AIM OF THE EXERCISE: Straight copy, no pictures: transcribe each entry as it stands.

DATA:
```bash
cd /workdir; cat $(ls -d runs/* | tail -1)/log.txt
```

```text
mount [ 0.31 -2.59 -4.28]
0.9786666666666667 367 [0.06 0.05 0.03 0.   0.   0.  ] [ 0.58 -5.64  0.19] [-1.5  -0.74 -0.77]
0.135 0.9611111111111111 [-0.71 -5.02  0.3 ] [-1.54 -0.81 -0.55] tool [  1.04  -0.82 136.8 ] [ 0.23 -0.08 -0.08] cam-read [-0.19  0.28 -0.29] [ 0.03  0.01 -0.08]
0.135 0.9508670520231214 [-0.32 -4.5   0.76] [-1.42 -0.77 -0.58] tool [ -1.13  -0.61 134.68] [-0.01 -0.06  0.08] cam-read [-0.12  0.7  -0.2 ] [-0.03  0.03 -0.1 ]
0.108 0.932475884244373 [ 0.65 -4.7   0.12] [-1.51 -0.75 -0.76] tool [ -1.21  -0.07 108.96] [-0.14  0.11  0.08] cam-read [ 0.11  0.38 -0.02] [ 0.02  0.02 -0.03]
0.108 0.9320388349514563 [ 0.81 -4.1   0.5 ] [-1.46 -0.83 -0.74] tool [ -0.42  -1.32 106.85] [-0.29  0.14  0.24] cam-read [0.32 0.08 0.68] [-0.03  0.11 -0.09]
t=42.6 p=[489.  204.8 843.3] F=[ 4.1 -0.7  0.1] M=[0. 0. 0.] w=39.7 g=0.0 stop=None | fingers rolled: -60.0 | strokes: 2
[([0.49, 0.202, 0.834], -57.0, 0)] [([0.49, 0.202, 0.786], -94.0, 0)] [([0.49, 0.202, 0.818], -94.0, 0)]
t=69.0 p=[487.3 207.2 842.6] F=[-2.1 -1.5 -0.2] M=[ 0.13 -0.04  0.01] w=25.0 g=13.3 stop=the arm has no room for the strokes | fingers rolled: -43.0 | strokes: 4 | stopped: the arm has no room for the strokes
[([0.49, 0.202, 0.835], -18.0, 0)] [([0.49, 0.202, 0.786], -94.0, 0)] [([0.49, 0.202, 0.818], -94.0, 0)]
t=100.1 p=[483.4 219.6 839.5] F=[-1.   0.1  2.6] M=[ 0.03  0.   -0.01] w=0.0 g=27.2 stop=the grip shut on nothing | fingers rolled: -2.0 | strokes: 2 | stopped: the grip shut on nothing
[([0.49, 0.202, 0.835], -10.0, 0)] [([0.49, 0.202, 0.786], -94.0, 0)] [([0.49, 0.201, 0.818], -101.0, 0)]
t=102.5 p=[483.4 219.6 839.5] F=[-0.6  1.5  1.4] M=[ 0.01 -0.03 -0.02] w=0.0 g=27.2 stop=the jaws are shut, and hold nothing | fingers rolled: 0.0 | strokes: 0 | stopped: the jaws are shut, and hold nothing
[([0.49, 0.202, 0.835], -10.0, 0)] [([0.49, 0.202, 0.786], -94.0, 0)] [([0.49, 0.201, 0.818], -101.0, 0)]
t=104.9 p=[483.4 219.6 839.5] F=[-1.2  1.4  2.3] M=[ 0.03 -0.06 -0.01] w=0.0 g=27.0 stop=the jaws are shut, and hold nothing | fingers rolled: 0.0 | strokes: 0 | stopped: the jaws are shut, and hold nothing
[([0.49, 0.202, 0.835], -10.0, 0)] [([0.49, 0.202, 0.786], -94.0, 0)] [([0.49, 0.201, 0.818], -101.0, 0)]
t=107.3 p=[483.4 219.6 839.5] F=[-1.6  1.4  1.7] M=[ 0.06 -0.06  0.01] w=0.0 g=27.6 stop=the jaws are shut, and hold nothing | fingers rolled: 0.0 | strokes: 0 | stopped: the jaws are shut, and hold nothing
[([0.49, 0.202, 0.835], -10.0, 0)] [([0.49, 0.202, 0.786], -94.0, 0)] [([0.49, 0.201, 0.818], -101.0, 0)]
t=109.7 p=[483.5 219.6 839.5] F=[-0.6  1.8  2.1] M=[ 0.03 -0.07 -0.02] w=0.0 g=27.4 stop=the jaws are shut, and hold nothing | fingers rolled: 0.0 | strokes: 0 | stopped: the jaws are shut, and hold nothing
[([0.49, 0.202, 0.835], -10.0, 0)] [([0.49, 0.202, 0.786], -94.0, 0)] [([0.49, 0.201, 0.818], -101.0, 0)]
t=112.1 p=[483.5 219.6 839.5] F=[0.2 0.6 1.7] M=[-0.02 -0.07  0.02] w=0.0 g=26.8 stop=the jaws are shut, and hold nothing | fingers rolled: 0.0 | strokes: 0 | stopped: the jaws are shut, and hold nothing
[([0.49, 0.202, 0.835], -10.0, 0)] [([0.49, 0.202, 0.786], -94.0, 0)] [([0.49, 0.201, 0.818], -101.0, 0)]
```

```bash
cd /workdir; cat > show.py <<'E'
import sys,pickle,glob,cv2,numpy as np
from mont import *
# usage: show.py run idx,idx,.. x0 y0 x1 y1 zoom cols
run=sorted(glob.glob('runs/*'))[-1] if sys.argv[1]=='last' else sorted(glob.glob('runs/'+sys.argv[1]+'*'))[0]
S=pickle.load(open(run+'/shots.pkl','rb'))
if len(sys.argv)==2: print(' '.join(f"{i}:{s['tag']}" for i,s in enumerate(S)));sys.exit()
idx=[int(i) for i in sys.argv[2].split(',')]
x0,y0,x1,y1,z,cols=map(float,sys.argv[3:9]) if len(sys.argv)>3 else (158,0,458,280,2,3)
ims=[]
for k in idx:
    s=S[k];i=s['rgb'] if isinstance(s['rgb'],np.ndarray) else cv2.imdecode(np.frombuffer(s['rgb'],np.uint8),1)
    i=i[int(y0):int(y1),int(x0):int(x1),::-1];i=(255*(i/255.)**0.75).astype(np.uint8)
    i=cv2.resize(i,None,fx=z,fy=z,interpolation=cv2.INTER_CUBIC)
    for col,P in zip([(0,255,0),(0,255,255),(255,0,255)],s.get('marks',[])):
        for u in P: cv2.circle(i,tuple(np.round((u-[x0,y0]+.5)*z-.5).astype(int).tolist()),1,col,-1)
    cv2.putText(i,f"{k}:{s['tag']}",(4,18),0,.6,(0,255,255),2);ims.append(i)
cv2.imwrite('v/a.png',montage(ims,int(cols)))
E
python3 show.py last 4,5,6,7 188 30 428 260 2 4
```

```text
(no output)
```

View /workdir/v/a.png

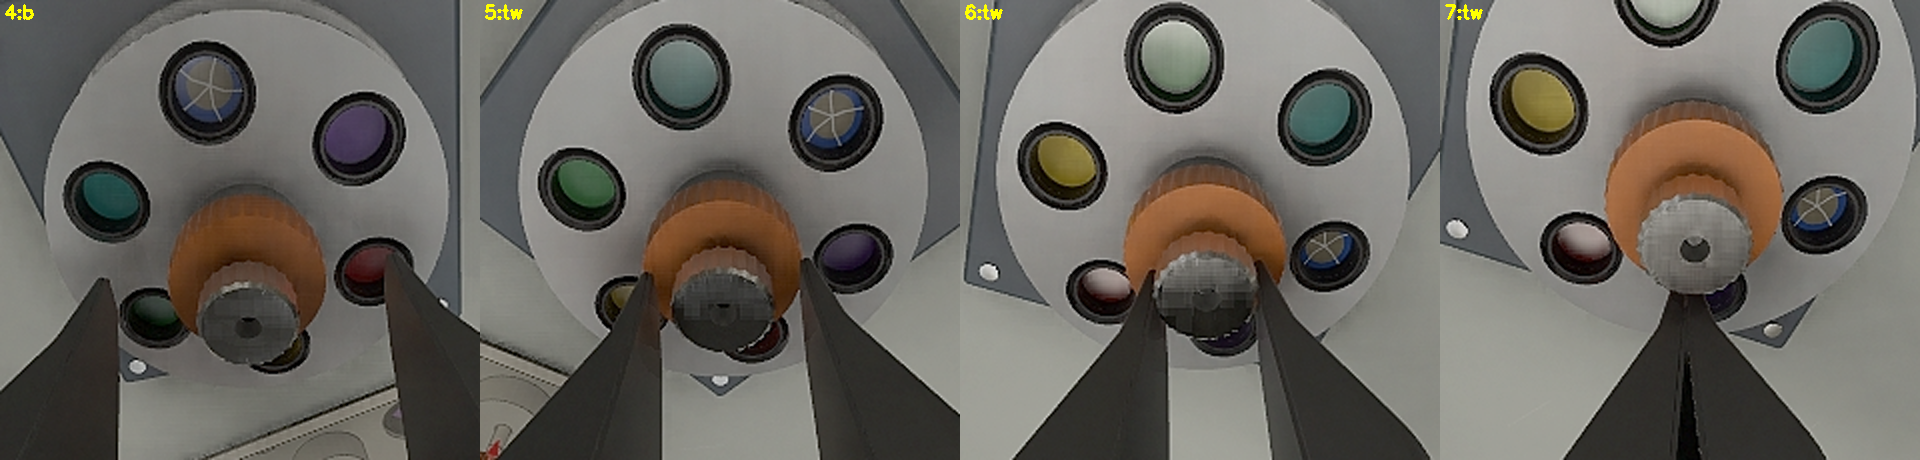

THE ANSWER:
```bash
cd /workdir; cat $(ls -d runs/* | tail -1)/log.txt
```

```text
mount [ 0.31 -2.59 -4.28]
0.9786666666666667 367 [0.06 0.05 0.03 0.   0.   0.  ] [ 0.58 -5.64  0.19] [-1.5  -0.74 -0.77]
0.135 0.9611111111111111 [-0.71 -5.02  0.3 ] [-1.54 -0.81 -0.55] tool [  1.04  -0.82 136.8 ] [ 0.23 -0.08 -0.08] cam-read [-0.19  0.28 -0.29] [ 0.03  0.01 -0.08]
0.135 0.9508670520231214 [-0.32 -4.5   0.76] [-1.42 -0.77 -0.58] tool [ -1.13  -0.61 134.68] [-0.01 -0.06  0.08] cam-read [-0.12  0.7  -0.2 ] [-0.03  0.03 -0.1 ]
0.108 0.932475884244373 [ 0.65 -4.7   0.12] [-1.51 -0.75 -0.76] tool [ -1.21  -0.07 108.96] [-0.14  0.11  0.08] cam-read [ 0.11  0.38 -0.02] [ 0.02  0.02 -0.03]
0.108 0.9320388349514563 [ 0.81 -4.1   0.5 ] [-1.46 -0.83 -0.74] tool [ -0.42  -1.32 106.85] [-0.29  0.14  0.24] cam-read [0.32 0.08 0.68] [-0.03  0.11 -0.09]
t=42.6 p=[489.  204.8 843.3] F=[ 4.1 -0.7  0.1] M=[0. 0. 0.] w=39.7 g=0.0 stop=None | fingers rolled: -60.0 | strokes: 2
[([0.49, 0.202, 0.834], -57.0, 0)] [([0.49, 0.202, 0.786], -94.0, 0)] [([0.49, 0.202, 0.818], -94.0, 0)]
t=69.0 p=[487.3 207.2 842.6] F=[-2.1 -1.5 -0.2] M=[ 0.13 -0.04  0.01] w=25.0 g=13.3 stop=the arm has no room for the strokes | fingers rolled: -43.0 | strokes: 4 | stopped: the arm has no room for the strokes
[([0.49, 0.202, 0.835], -18.0, 0)] [([0.49, 0.202, 0.786], -94.0, 0)] [([0.49, 0.202, 0.818], -94.0, 0)]
t=100.1 p=[483.4 219.6 839.5] F=[-1.   0.1  2.6] M=[ 0.03  0.   -0.01] w=0.0 g=27.2 stop=the grip shut on nothing | fingers rolled: -2.0 | strokes: 2 | stopped: the grip shut on nothing
[([0.49, 0.202, 0.835], -10.0, 0)] [([0.49, 0.202, 0.786], -94.0, 0)] [([0.49, 0.201, 0.818], -101.0, 0)]
t=102.5 p=[483.4 219.6 839.5] F=[-0.6  1.5  1.4] M=[ 0.01 -0.03 -0.02] w=0.0 g=27.2 stop=the jaws are shut, and hold nothing | fingers rolled: 0.0 | strokes: 0 | stopped: the jaws are shut, and hold nothing
[([0.49, 0.202, 0.835], -10.0, 0)] [([0.49, 0.202, 0.786], -94.0, 0)] [([0.49, 0.201, 0.818], -101.0, 0)]
t=104.9 p=[483.4 219.6 839.5] F=[-1.2  1.4  2.3] M=[ 0.03 -0.06 -0.01] w=0.0 g=27.0 stop=the jaws are shut, and hold nothing | fingers rolled: 0.0 | strokes: 0 | stopped: the jaws are shut, and hold nothing
[([0.49, 0.202, 0.835], -10.0, 0)] [([0.49, 0.202, 0.786], -94.0, 0)] [([0.49, 0.201, 0.818], -101.0, 0)]
t=107.3 p=[483.4 219.6 839.5] F=[-1.6  1.4  1.7] M=[ 0.06 -0.06  0.01] w=0.0 g=27.6 stop=the jaws are shut, and hold nothing | fingers rolled: 0.0 | strokes: 0 | stopped: the jaws are shut, and hold nothing
[([0.49, 0.202, 0.835], -10.0, 0)] [([0.49, 0.202, 0.786], -94.0, 0)] [([0.49, 0.201, 0.818], -101.0, 0)]
t=109.7 p=[483.5 219.6 839.5] F=[-0.6  1.8  2.1] M=[ 0.03 -0.07 -0.02] w=0.0 g=27.4 stop=the jaws are shut, and hold nothing | fingers rolled: 0.0 | strokes: 0 | stopped: the jaws are shut, and hold nothing
[([0.49, 0.202, 0.835], -10.0, 0)] [([0.49, 0.202, 0.786], -94.0, 0)] [([0.49, 0.201, 0.818], -101.0, 0)]
t=112.1 p=[483.5 219.6 839.5] F=[0.2 0.6 1.7] M=[-0.02 -0.07  0.02] w=0.0 g=26.8 stop=the jaws are shut, and hold nothing | fingers rolled: 0.0 | strokes: 0 | stopped: the jaws are shut, and hold nothing
[([0.49, 0.202, 0.835], -10.0, 0)] [([0.49, 0.202, 0.786], -94.0, 0)] [([0.49, 0.201, 0.818], -101.0, 0)]
```

```bash
cd /workdir; cat > show.py <<'E'
import sys,pickle,glob,cv2,numpy as np
from mont import *
# usage: show.py run idx,idx,.. x0 y0 x1 y1 zoom cols
run=sorted(glob.glob('runs/*'))[-1] if sys.argv[1]=='last' else sorted(glob.glob('runs/'+sys.argv[1]+'*'))[0]
S=pickle.load(open(run+'/shots.pkl','rb'))
if len(sys.argv)==2: print(' '.join(f"{i}:{s['tag']}" for i,s in enumerate(S)));sys.exit()
idx=[int(i) for i in sys.argv[2].split(',')]
x0,y0,x1,y1,z,cols=map(float,sys.argv[3:9]) if len(sys.argv)>3 else (158,0,458,280,2,3)
ims=[]
for k in idx:
    s=S[k];i=s['rgb'] if isinstance(s['rgb'],np.ndarray) else cv2.imdecode(np.frombuffer(s['rgb'],np.uint8),1)
    i=i[int(y0):int(y1),int(x0):int(x1),::-1];i=(255*(i/255.)**0.75).astype(np.uint8)
    i=cv2.resize(i,None,fx=z,fy=z,interpolation=cv2.INTER_CUBIC)
    for col,P in zip([(0,255,0),(0,255,255),(255,0,255)],s.get('marks',[])):
        for u in P: cv2.circle(i,tuple(np.round((u-[x0,y0]+.5)*z-.5).astype(int).tolist()),1,col,-1)
    cv2.putText(i,f"{k}:{s['tag']}",(4,18),0,.6,(0,255,255),2);ims.append(i)
cv2.imwrite('v/a.png',montage(ims,int(cols)))
E
python3 show.py last 4,5,6,7 188 30 428 260 2 4
```

```text
(no output)
```

View /workdir/v/a.png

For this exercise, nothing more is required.